The tendency is to think of Avedon as one thinks of Picasso: an artist who has gone through many periods, each in its own way significant and successful. His fashion work, for Harper's Bazaar, Mademoiselle and Vogue, gave the staid fashion world of the 50s a deserved kick in the pants. Who else would photograph a gorgeous, willowy, dressed-to-the-nines model in between two elephants? (Well, Steichen actually, but he used a horse.)
His editorial photography, appearing not only in these magazines, but decades later in magazines from Rolling Stone to the New Yorker, always had a characteristic style that made you know the work was his.
His advertising work, often in color, was lush yet also edgy, and done with the help of an invisible army of stylists and assistants.
But, even with the inevitable overlap among these genres, it likely will be Avedon's more personal work that shapes his huge legacy when finally he is gone.
Richard Avedon: Portraits, on display at New York's Metropolitan Museum of Art through January 5th, distills this great photographer's work in a way that surely he desired. The elaborate fashion sets are gone; banished too are the environmental portraits showing a subject in his or her milieu. This distillation of more than a half century of work is itself a distillation-of style.
"I've worked out a series of No's," Avedon tells visitors to his show in a text block on the wall. "No to exquisite light, No to apparent composition, No to the seduction of poses or narrative. And all these No's force me to the Yes. I have a white background. I have the person I'm interested in and the thing that happens between us." Thus there now are on the gallery wall only the subjects and the seamless backdrop, most often dead white, but occasionally a shade of grey. Full-length, three-quarter, close-up–most often singly, but at times in groups. Nothing but the person-no context to shape our opinion, no background to guide our thought. Just the person and what that person brought to the portrait session, whether he or she knew it or not.
To some this will call to mind "In the American West," Avedon's riveting documentation of everyday people from an area that surely was as alien to a native New Yorker as Manhattan would be to a cowboy.
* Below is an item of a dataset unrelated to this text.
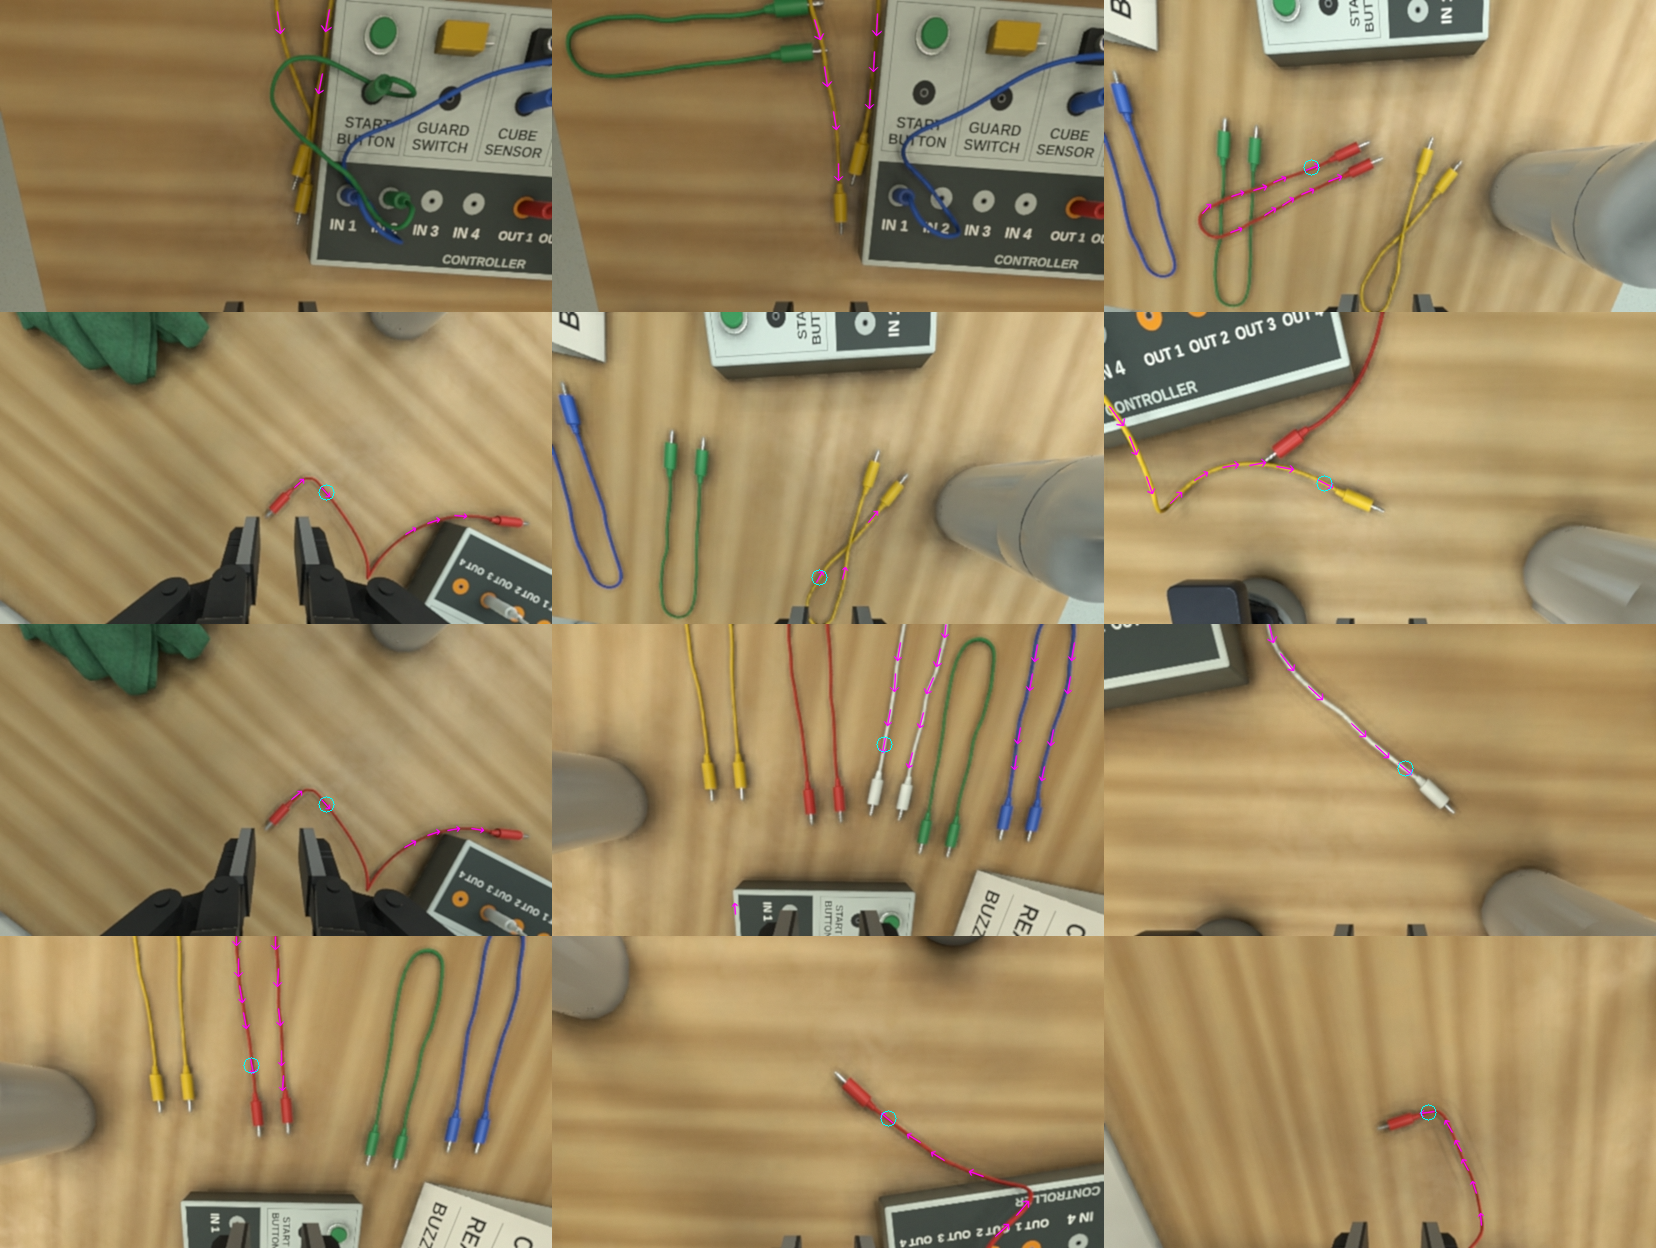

Just as surely one could think of his searing portraits of those we've come to know through notoriety, fame or a combination thereof– pictures that always offer a take we've never seen before, but once seen this way, cannot be ignored or forgotten:
A withering view of the Duke and Duchess of Windsor-a profile of well-dressed languor and weakness; a lost Marilyn Monroe, her perfect breasts haltered in sequins, her gaze vacant, her pouty lips parted; A pensive, even somber Groucho Marx after all the jokes have been told, seemingly confronting his own mortality.
Even Ronald Reagan, as always standing at attention in a dark blue suit, but with a questioning gaze that seems to ask: "are you sure this is what you want?"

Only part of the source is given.